In this paper, we proposed a multi-modal approach to populate a multimedia ontology. We combine textual and visual content using different techniques. The proposed framework is fully automated, and it is based on semantic similarity techniques to implement an ontology mapping task. Compared with the approaches in the literature, no user intervention is required, and a feature selection mechanism is implemented to solve the issue related to descriptors dimensionality. Furthermore, we introduced a hierarchically approach to validate an object candidate to populate an ontology concept achieving a better precision in population task. Moreover, the exploitation of the semantic structure of ImageNet allows a performance improvement compared with traditional techniques with an 87% of accuracy. Different applications, from classification to retrieval tasks, could be improved by a more accurately population of ImageNet [60,61,62,63].

At the best of our knowledge, there are not systems that implement an full automatic ontology population approach in the literature. For this reason, a direct comparison is not possible. On the other hand, there is a lack of public results on standard datasets and available free software codes of other systems. Starting from these considerations and highlighting that the development and evaluation of semi-automated techniques is an expensive task, we could run the risk that our implementation of such systems could not be in line with the results of original version. From our side, we explicit point out that the use of a standard dataset to test the performance of the proposed techniques allow an effective exploitation of our results for a later comparison with novel similar automatic approaches.
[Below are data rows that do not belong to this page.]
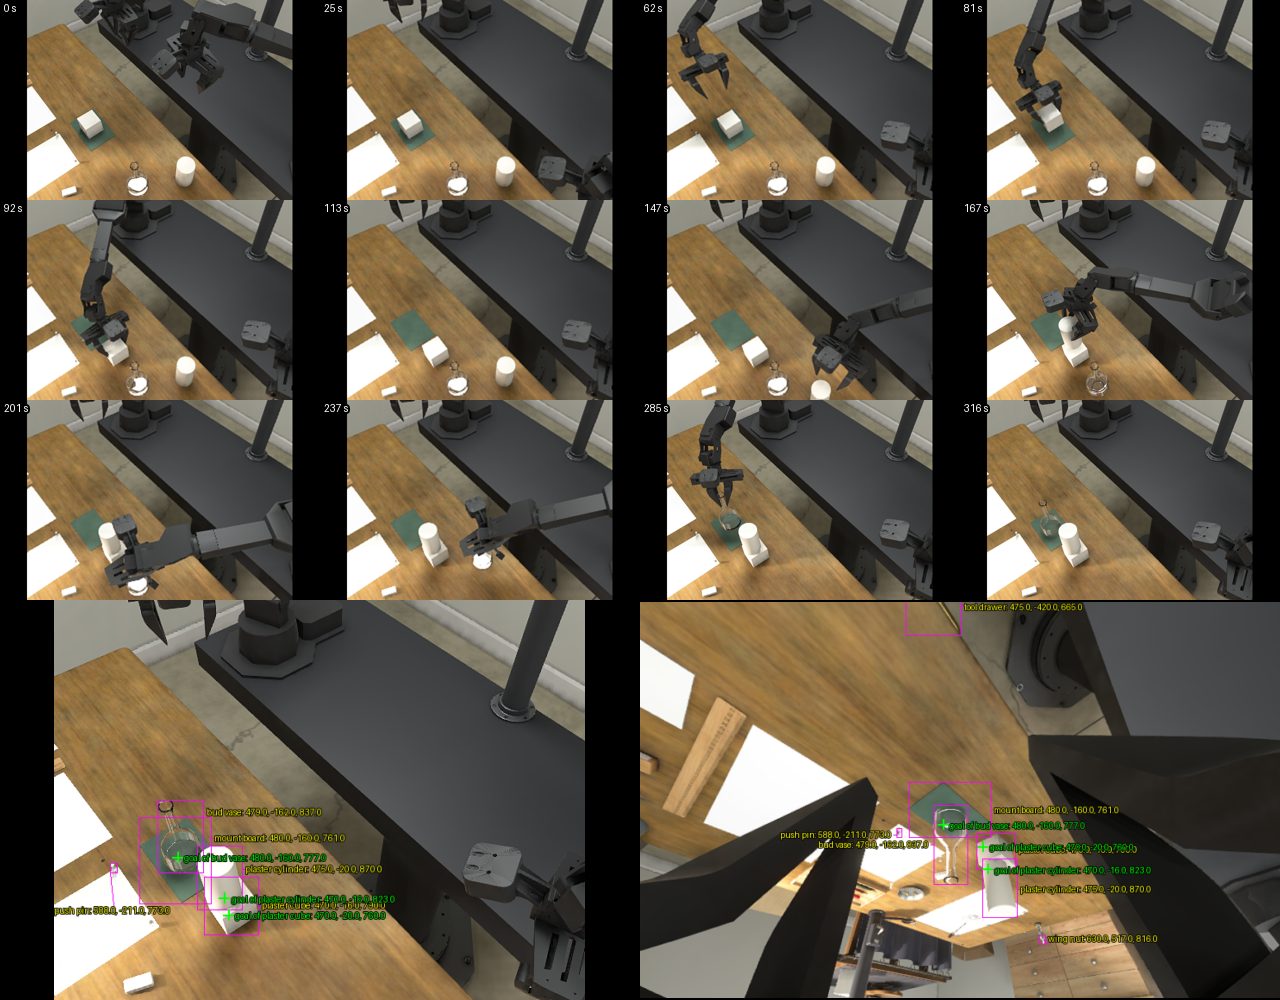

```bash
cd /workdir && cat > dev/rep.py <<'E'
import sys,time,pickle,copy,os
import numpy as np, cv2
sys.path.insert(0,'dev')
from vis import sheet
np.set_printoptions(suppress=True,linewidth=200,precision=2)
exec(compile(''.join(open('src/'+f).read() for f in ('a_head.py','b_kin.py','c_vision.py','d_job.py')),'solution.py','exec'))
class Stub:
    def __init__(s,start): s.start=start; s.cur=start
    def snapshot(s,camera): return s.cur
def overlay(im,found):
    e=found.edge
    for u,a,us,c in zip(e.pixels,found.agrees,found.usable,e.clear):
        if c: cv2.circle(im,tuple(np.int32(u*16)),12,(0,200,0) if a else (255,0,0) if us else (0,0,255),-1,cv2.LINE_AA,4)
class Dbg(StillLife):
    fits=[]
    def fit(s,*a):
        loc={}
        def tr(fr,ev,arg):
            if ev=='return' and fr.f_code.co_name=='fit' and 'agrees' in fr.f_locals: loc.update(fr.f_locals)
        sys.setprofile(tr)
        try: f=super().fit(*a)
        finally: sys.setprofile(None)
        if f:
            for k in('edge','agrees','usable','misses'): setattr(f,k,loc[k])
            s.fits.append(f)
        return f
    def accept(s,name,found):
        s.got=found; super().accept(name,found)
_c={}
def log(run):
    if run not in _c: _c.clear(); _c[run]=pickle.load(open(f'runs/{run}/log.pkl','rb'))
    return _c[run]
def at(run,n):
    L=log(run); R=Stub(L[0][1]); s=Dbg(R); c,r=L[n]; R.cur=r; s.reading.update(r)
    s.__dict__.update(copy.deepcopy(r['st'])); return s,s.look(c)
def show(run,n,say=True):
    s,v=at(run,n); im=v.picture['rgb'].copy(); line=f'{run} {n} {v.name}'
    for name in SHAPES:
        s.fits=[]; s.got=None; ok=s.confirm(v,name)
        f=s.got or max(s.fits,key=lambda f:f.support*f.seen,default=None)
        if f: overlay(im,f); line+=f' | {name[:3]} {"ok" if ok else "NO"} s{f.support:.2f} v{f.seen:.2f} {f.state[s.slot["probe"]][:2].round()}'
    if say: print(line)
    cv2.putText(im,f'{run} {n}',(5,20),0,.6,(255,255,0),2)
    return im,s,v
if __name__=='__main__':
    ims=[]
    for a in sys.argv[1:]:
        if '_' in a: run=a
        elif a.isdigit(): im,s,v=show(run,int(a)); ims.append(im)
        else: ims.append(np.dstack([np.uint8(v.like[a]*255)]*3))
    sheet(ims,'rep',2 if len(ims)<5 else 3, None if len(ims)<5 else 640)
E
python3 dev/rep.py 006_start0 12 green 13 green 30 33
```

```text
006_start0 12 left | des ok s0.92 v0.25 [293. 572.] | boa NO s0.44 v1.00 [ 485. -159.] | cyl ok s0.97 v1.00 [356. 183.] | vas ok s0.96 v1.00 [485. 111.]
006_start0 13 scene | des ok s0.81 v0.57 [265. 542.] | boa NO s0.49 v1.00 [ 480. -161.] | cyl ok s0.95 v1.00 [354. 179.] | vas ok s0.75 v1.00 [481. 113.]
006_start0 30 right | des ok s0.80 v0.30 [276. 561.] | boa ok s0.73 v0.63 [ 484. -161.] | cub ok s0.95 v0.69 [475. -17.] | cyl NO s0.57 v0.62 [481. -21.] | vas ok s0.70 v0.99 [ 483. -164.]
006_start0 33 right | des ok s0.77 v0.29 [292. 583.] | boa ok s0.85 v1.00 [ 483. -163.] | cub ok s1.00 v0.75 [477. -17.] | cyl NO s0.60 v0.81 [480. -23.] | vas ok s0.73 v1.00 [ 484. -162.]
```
Furthermore, the approach presents a high degree of modularity, and it can be extended considering other data sources. We are investigating different features works related to the use of more complex DNN architecture as Siamese Network or Auto-encoder. Moreover, for fine-grained recognition, it can be helpful to the implementation of a multiscale approach to take into account small images variations. In the future work, we will try to improve the local feature extraction using better methods and other CNNs architecture.